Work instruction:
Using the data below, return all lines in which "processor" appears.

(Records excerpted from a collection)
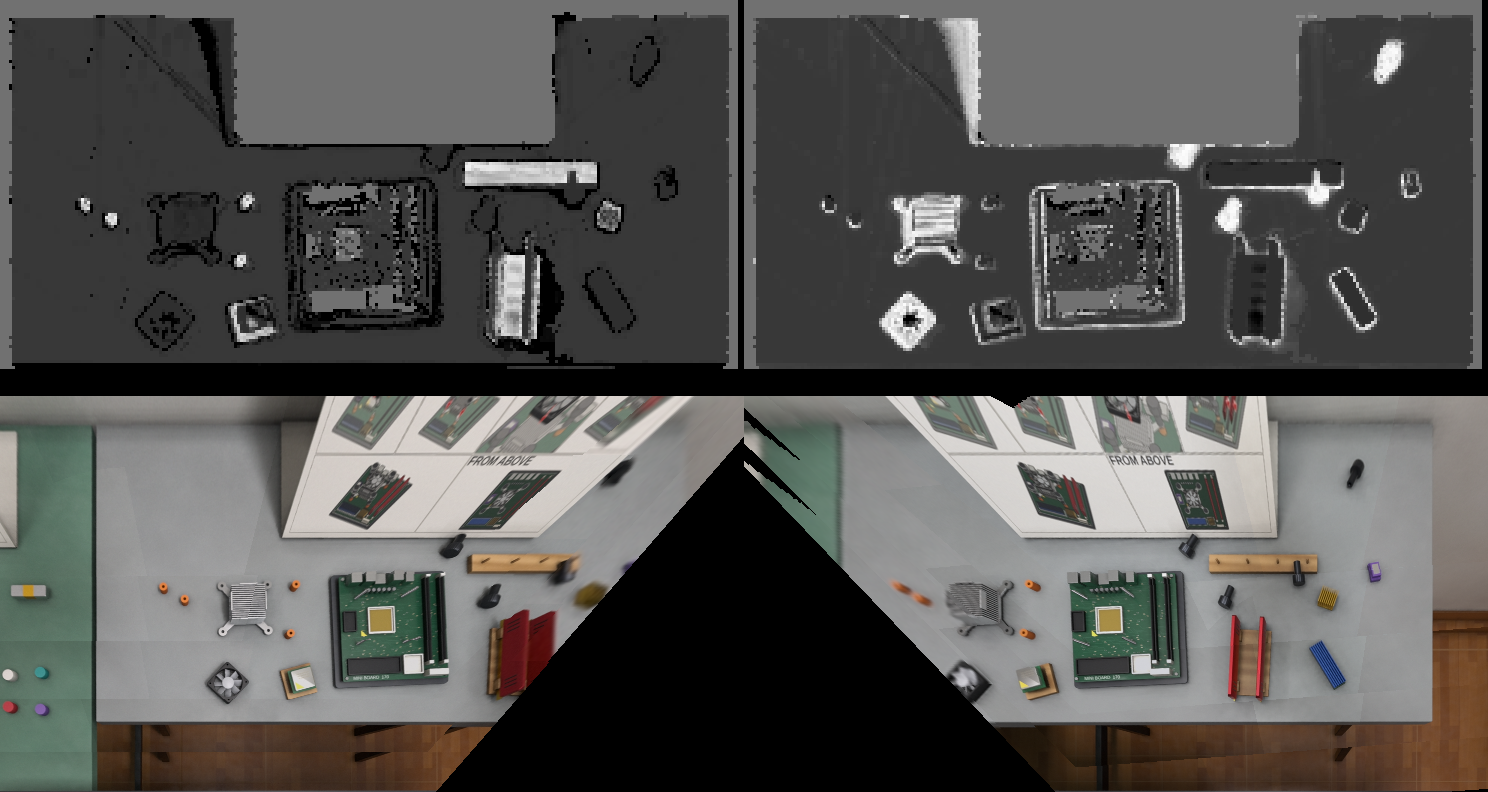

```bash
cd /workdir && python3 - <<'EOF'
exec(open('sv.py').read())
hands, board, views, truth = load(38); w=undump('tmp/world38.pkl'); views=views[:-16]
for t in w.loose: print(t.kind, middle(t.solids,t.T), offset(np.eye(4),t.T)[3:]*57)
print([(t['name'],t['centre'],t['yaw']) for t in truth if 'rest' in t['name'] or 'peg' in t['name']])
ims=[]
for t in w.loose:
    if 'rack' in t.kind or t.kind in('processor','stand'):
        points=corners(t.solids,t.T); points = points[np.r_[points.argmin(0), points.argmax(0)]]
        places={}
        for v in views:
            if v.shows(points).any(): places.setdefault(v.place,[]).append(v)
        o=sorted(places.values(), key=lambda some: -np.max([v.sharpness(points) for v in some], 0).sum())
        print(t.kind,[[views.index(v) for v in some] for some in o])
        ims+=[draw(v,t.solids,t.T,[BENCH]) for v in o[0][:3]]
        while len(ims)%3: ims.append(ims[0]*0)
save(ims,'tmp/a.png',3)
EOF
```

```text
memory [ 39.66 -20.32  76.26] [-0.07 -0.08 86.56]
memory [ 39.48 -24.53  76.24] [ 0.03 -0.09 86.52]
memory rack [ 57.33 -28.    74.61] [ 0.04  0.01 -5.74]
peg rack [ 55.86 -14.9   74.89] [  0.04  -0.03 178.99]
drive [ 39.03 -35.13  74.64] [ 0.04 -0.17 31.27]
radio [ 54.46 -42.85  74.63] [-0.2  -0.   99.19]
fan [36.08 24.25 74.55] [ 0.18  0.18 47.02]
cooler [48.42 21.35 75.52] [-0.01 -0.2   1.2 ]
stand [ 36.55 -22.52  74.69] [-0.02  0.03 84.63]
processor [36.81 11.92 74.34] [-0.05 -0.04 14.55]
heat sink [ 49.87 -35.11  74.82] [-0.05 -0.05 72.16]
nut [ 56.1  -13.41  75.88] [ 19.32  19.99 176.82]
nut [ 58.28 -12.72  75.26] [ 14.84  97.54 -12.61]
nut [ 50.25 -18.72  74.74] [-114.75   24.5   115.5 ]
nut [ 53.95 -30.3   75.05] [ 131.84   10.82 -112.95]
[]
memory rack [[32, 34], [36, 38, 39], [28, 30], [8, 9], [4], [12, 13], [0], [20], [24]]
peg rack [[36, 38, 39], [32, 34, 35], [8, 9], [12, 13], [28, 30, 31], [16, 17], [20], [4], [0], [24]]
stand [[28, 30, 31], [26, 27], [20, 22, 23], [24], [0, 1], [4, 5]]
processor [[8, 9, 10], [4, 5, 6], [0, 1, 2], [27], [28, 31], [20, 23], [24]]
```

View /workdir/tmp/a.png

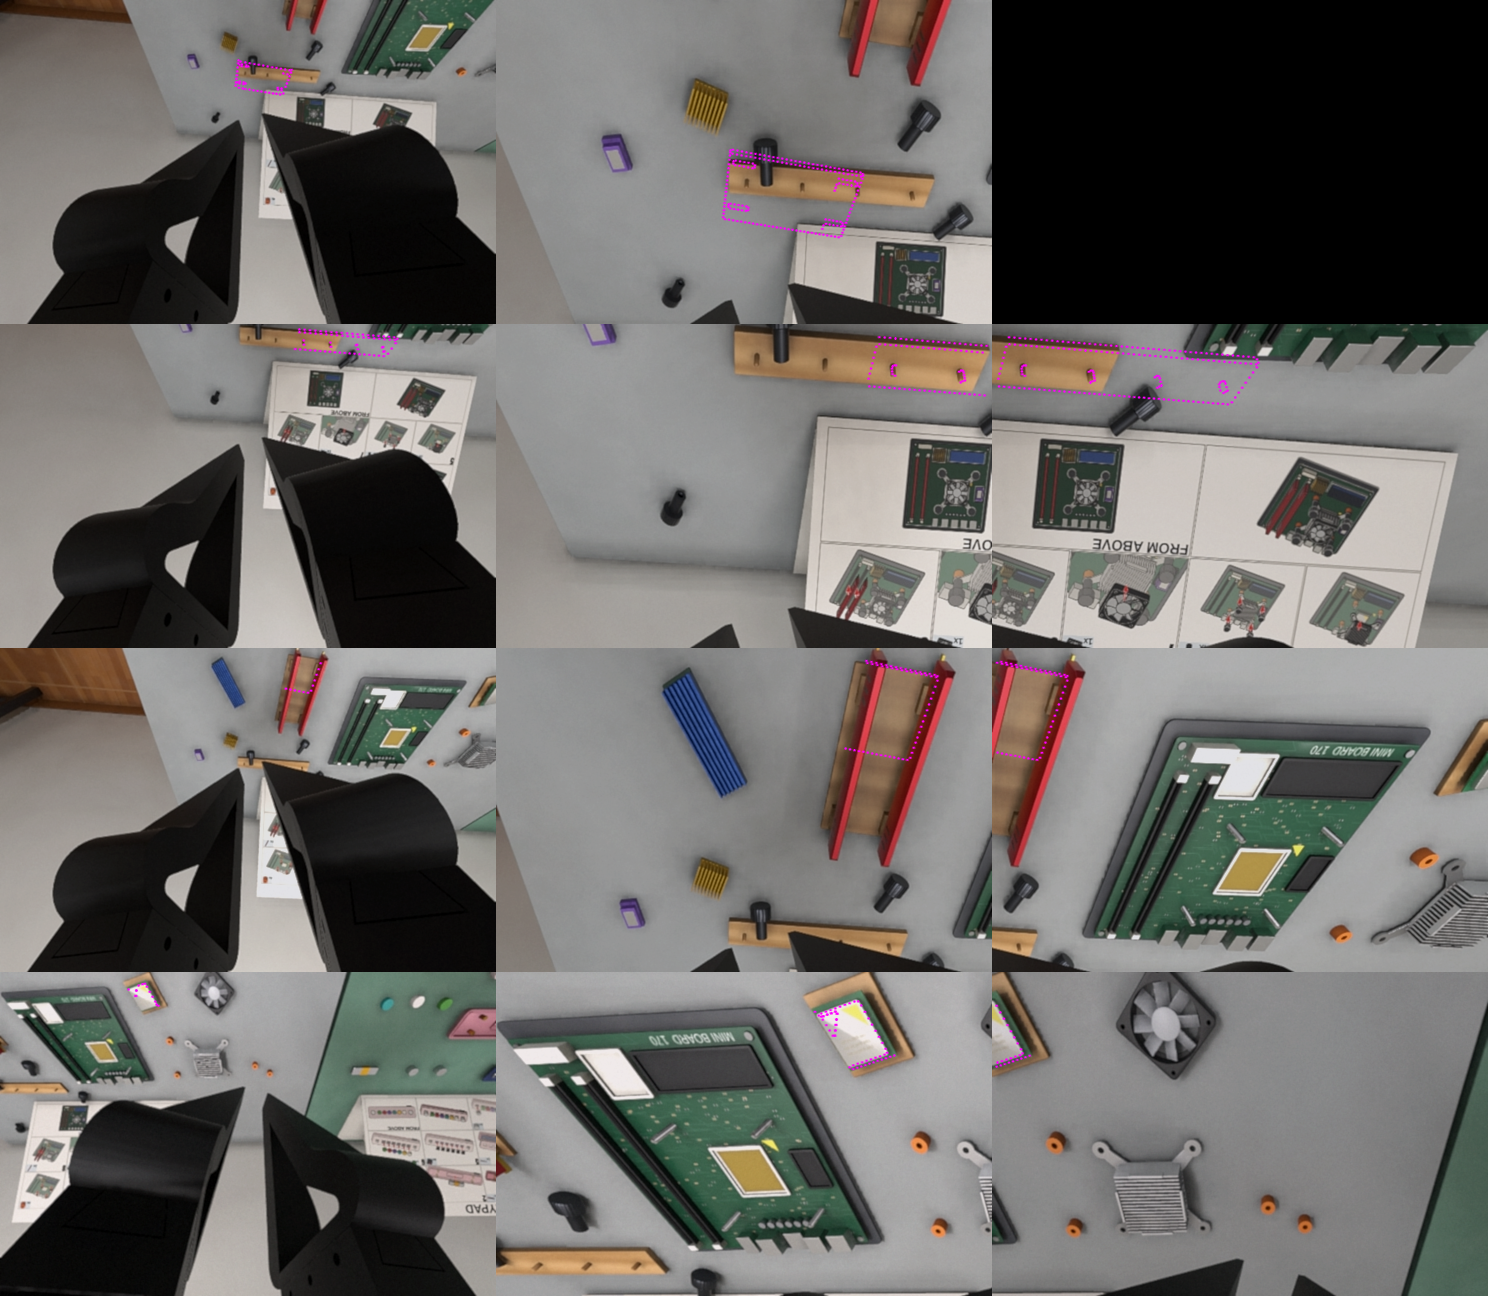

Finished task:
    if 'rack' in t.kind or t.kind in('processor','stand'):
processor [36.81 11.92 74.34] [-0.05 -0.04 14.55]
processor [[8, 9, 10], [4, 5, 6], [0, 1, 2], [27], [28, 31], [20, 23], [24]]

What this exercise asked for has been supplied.